The Prose Works of William Wordsworth eBook

This eBook from the Gutenberg Project consists of approximately 1,714 pages of information about The Prose Works of William Wordsworth.

Such apportioning of the strength of the two Parties has existed; such a degree of power the Opposition formerly possessed; and if they have lost that salutary power, if they are dwindled and divided, they must ascribe it to their own errors.  They are weak because they have been unwise:  they are brought low, because when they had solid and high ground to stand upon, they took a flight into the air.  To have hoped too ardently of human nature, as they did at the commencement of the French Revolution, was no dishonour to them as men; but politicians cannot be allowed to plead temptations of fancy, or impulses of feeling, in exculpation of mistakes in judgement.  Grant, however, to the enthusiasm of Philanthropy as much indulgence as it may call for, it is still extraordinary that, in the minds of English Statesmen and Legislators, the naked absurdity of the means did not raise a doubt as to the attainableness of the end.  Mr. Fox, captivated by the vanities of a system founded upon abstract rights, chaunted his expectations in the House of Parliament; and too many of his Friends partook of the illusion.  The most sagacious Politician of his age broke out in an opposite strain.  Time has verified his predictions; the books remain in which his principles of foreknowledge were laid down; but, as the Author became afterwards a Pensioner of State, thousands, in this country of free opinions, persist in asserting that his divination was guess-work, and that conscience had no part in urging him to speak.  That warning voice proved vain; the Party from whom he separated, proceeded—­confiding in splendid oratorical talents and ardent feelings rashly wedded to novel expectations, when common sense, uninquisitive experience, and a modest reliance on old habits of judgement, when either these, or a philosophic penetration, were the only qualities that could have served them.

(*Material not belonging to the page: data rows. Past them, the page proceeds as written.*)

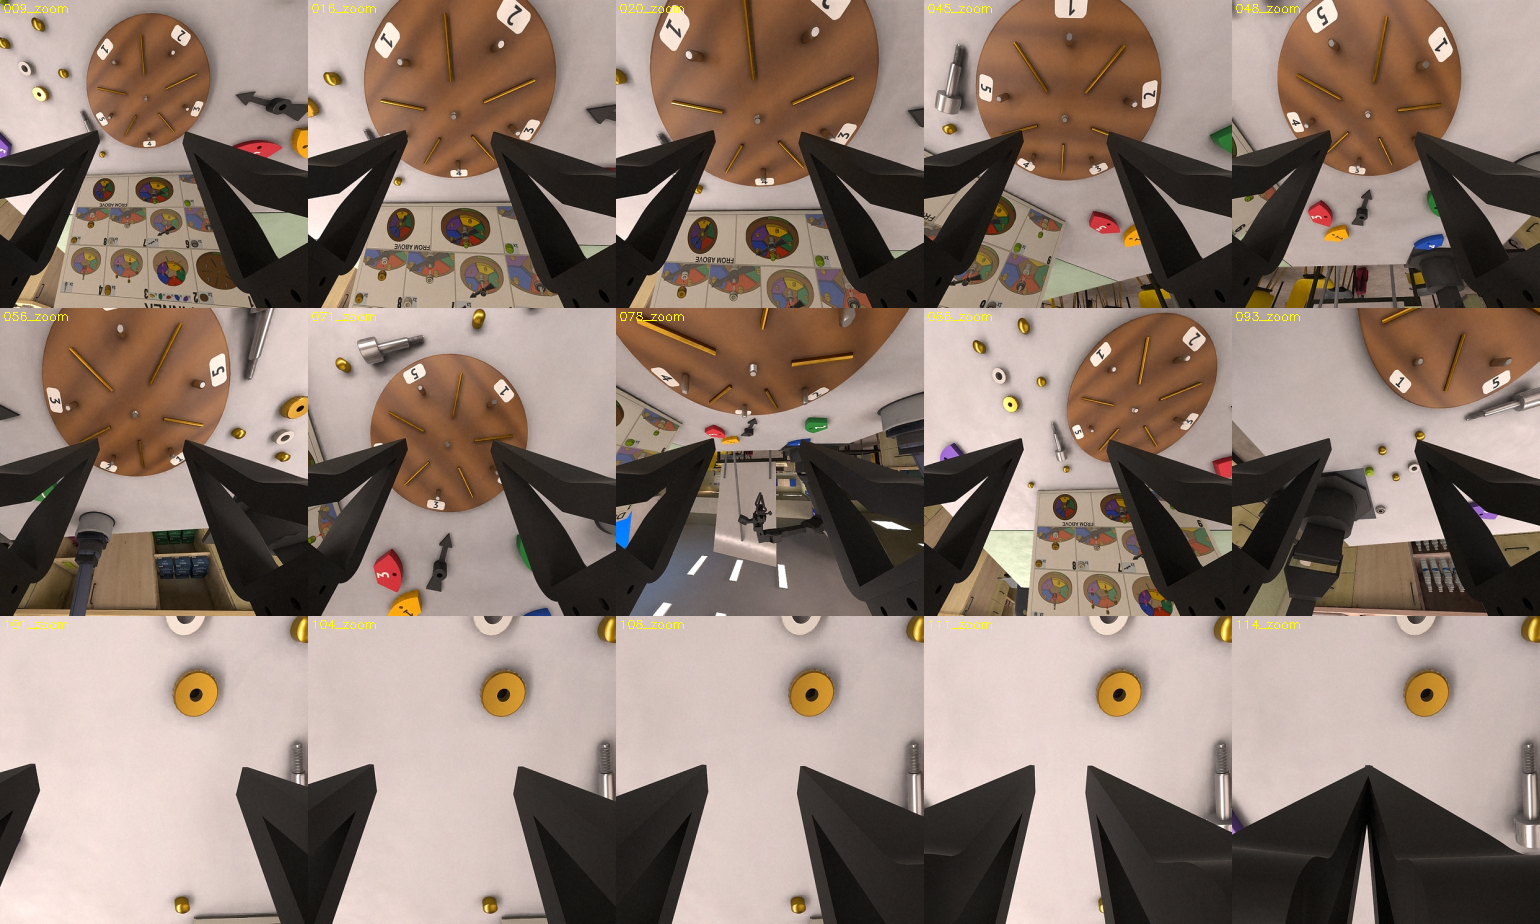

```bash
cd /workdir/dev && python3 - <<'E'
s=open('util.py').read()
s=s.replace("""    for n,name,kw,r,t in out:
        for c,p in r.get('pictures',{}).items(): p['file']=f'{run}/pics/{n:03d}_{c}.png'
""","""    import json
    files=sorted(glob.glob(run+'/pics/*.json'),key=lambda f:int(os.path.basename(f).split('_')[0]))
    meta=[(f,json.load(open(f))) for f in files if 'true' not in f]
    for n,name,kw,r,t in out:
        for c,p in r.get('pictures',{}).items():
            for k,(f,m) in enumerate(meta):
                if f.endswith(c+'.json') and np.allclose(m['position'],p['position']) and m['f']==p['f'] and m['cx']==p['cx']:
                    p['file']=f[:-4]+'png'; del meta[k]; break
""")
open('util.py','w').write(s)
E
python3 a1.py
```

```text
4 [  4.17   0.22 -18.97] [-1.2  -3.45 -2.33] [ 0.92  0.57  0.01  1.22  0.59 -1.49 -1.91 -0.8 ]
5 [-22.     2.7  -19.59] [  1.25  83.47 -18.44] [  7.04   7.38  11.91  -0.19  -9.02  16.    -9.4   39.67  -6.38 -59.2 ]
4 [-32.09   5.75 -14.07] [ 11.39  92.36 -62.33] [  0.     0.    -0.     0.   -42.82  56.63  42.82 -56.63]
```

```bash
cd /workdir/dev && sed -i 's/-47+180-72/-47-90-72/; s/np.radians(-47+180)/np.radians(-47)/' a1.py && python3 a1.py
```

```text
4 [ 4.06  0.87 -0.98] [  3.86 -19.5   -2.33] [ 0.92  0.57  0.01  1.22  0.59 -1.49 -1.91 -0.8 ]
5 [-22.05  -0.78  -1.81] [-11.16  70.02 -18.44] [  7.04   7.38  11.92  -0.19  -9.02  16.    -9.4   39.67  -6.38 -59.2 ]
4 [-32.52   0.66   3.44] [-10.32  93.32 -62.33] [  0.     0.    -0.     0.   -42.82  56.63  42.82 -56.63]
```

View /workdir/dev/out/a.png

How many private Individuals, at that period, were kept in a rational course by circumstances, supplying restraints which their own understandings would not have furnished!  Through what fatality it happens, that Bodies of Men are so slow to profit, in a similar way, by circumstances affecting their prosperity, the Opposition seem never to have enquired.  They could not avoid observing, that the Holders of Property throughout the country, being mostly panic-stricken by the proceedings in France, turned instinctively against the admirers of the new system;—­and, as security for property is the very basis of civil society, how was it possible but that reflecting men, who perceived this truth, should mistrust those Representatives of the People, who could not have acted less prudently, had they been utterly unconscious of it!  But they had committed themselves and did not retract; either from unabating devotion to their cause, or from false honour, and that self-injuring consistency, the favourite sister of obstinacy, which the mixed conscience of mankind is but too apt to produce.  Meanwhile the tactics of Parliament must continue in exercise on some system or other; their adversaries were to be annoyed at any rate; and so intent were they upon this, that, in proportion as the entrenchments of Ministry strengthened, the assaults of Opposition became more careless and desperate.